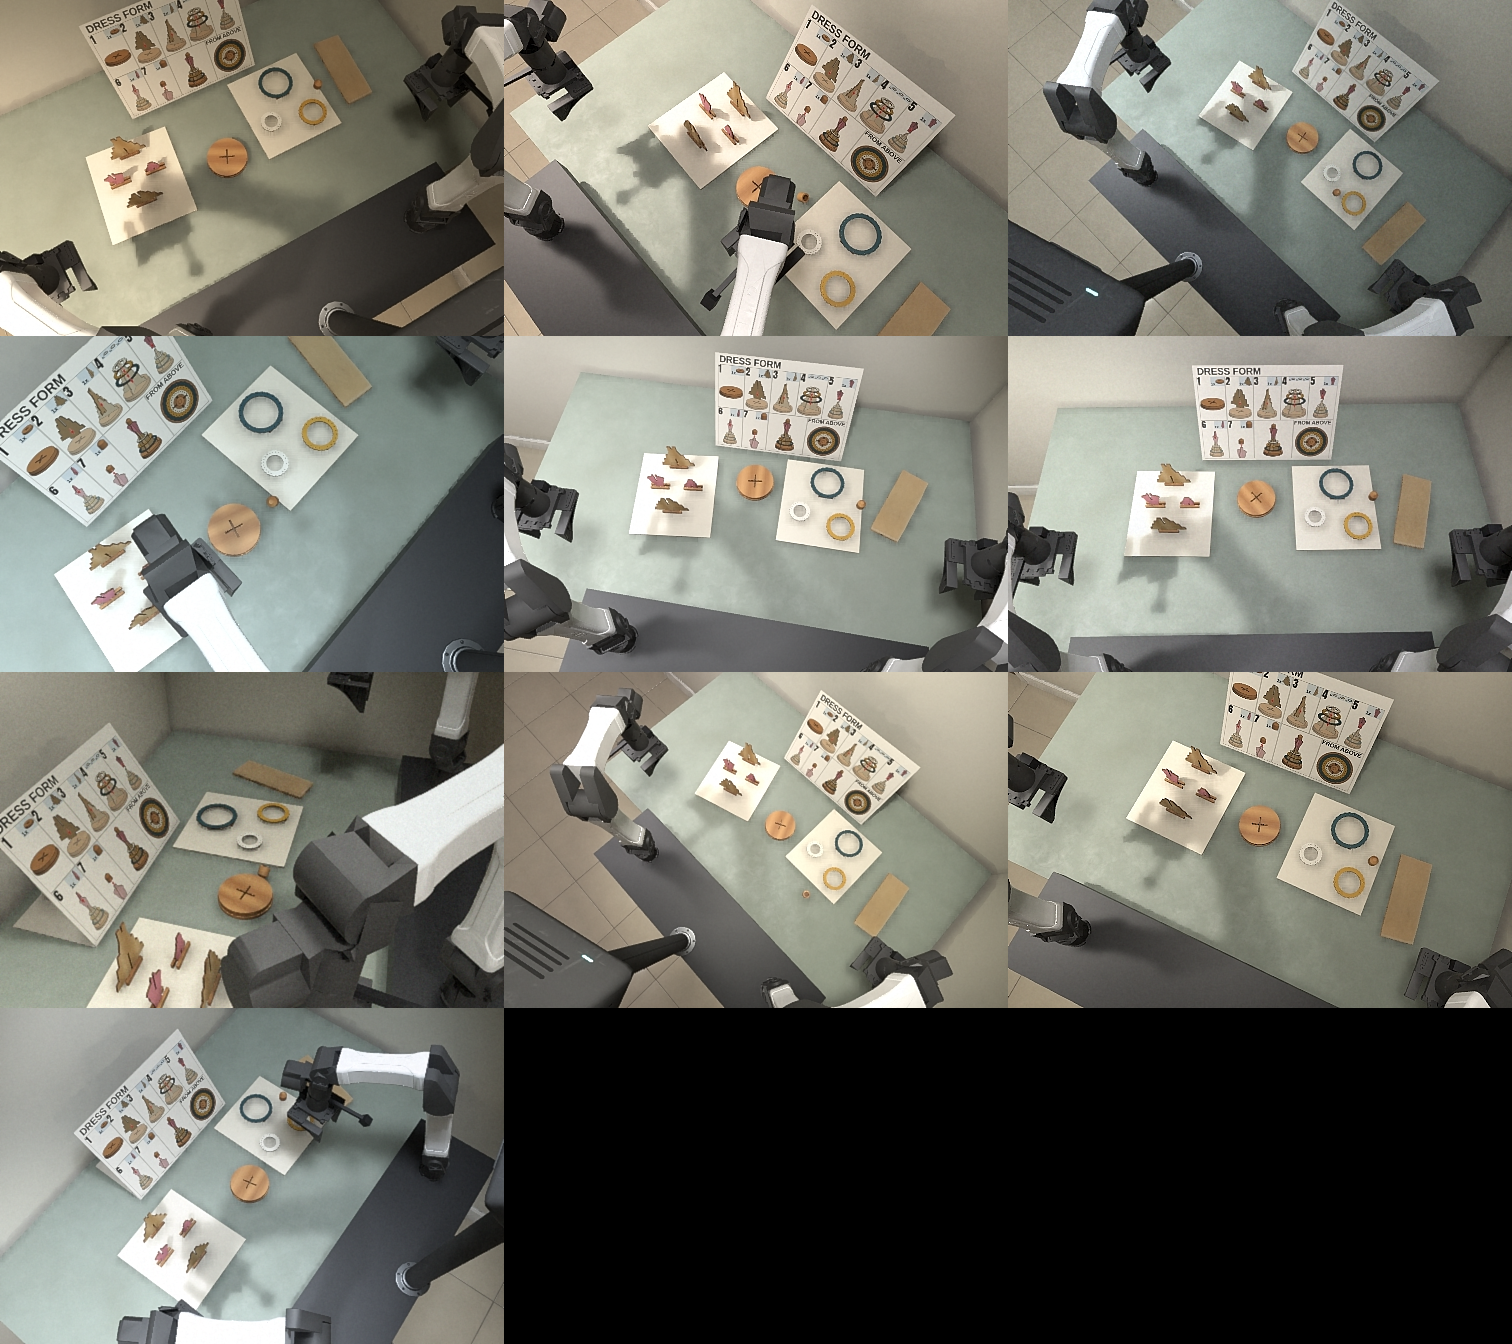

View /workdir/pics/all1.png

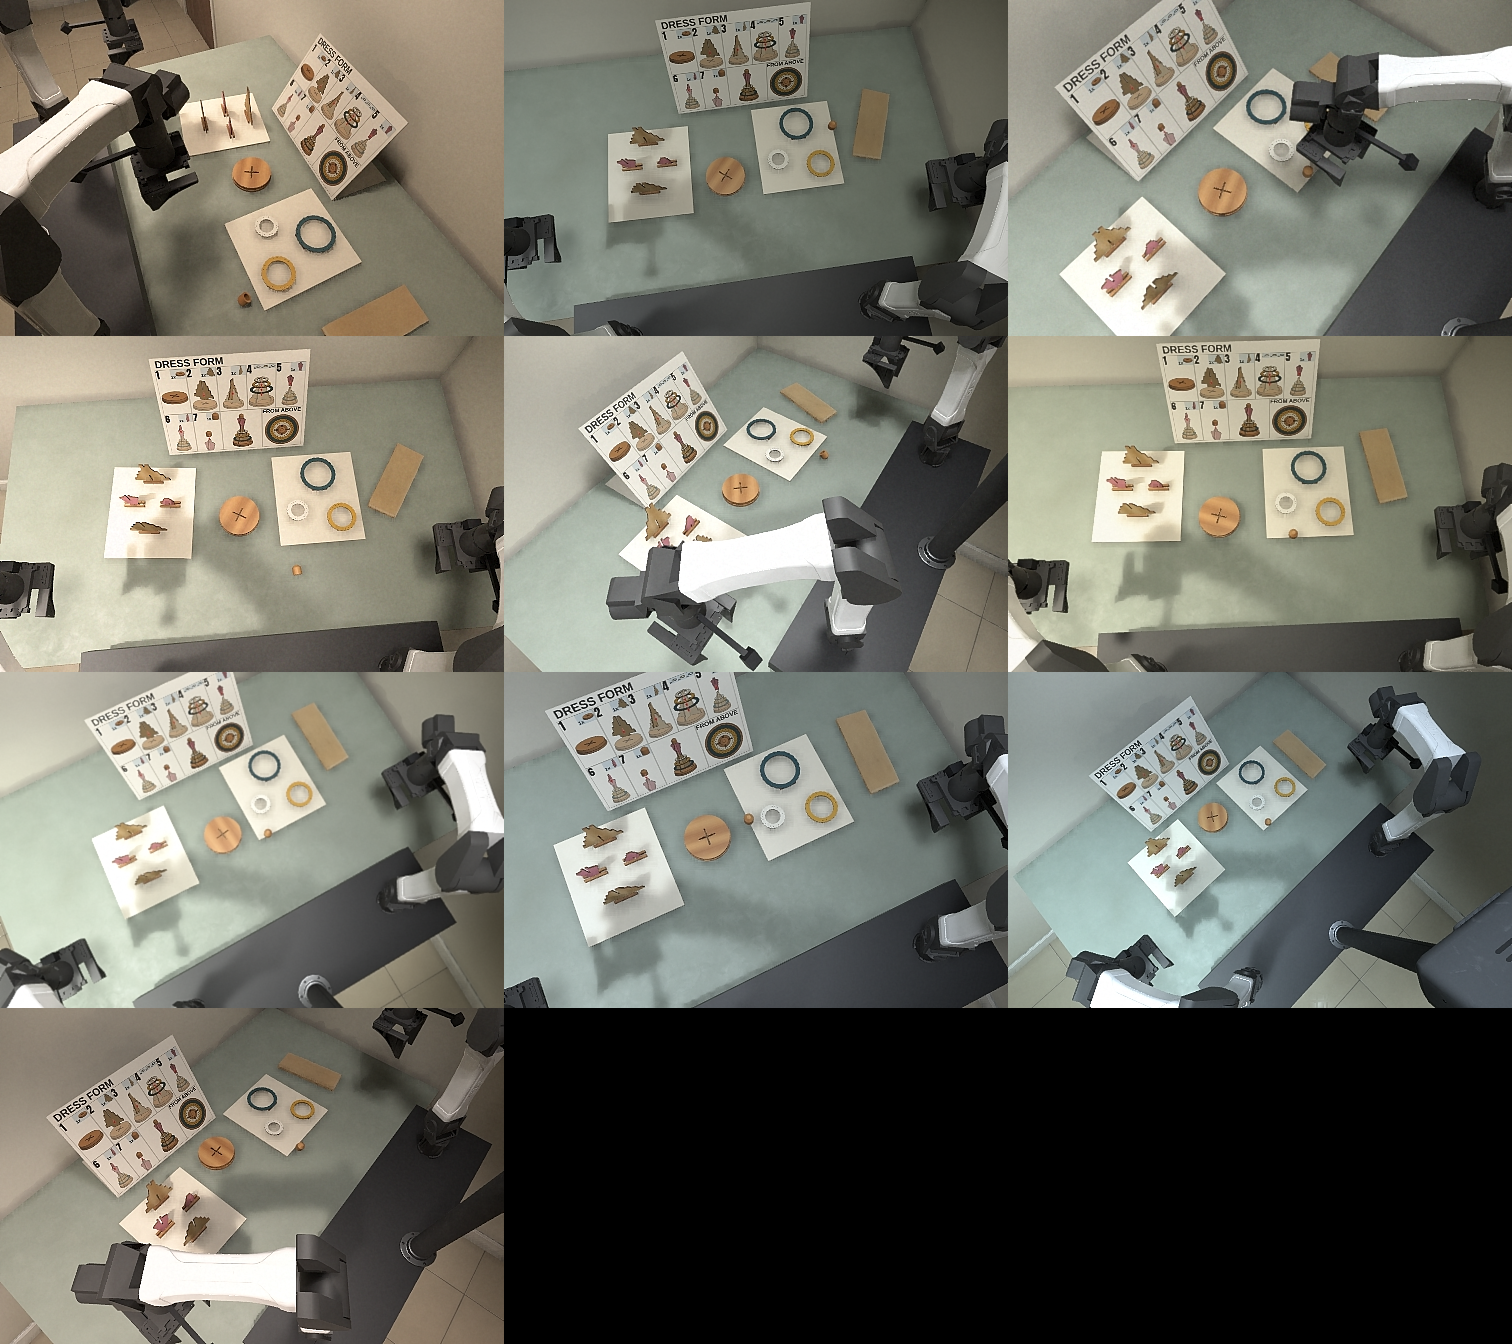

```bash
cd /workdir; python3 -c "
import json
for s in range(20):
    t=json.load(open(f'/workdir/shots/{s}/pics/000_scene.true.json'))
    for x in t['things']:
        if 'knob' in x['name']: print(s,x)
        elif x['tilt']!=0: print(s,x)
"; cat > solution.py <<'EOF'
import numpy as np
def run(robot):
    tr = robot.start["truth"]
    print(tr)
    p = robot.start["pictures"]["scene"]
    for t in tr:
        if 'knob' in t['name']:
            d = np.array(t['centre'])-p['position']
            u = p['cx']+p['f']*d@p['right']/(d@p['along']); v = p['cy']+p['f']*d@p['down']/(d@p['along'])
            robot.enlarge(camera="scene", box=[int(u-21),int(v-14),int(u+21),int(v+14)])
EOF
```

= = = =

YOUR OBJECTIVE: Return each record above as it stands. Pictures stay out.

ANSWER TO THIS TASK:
View /workdir/pics/all1.png


```bash
cd /workdir; python3 -c "
import json
for s in range(20):
    t=json.load(open(f'/workdir/shots/{s}/pics/000_scene.true.json'))
    for x in t['things']:
        if 'knob' in x['name']: print(s,x)
        elif x['tilt']!=0: print(s,x)
"; cat > solution.py <<'EOF'
import numpy as np
def run(robot):
    tr = robot.start["truth"]
    print(tr)
    p = robot.start["pictures"]["scene"]
    for t in tr:
        if 'knob' in t['name']:
            d = np.array(t['centre'])-p['position']
            u = p['cx']+p['f']*d@p['right']/(d@p['along']); v = p['cy']+p['f']*d@p['down']/(d@p['along'])
            robot.enlarge(camera="scene", box=[int(u-21),int(v-14),int(u+21),int(v+14)])
EOF
```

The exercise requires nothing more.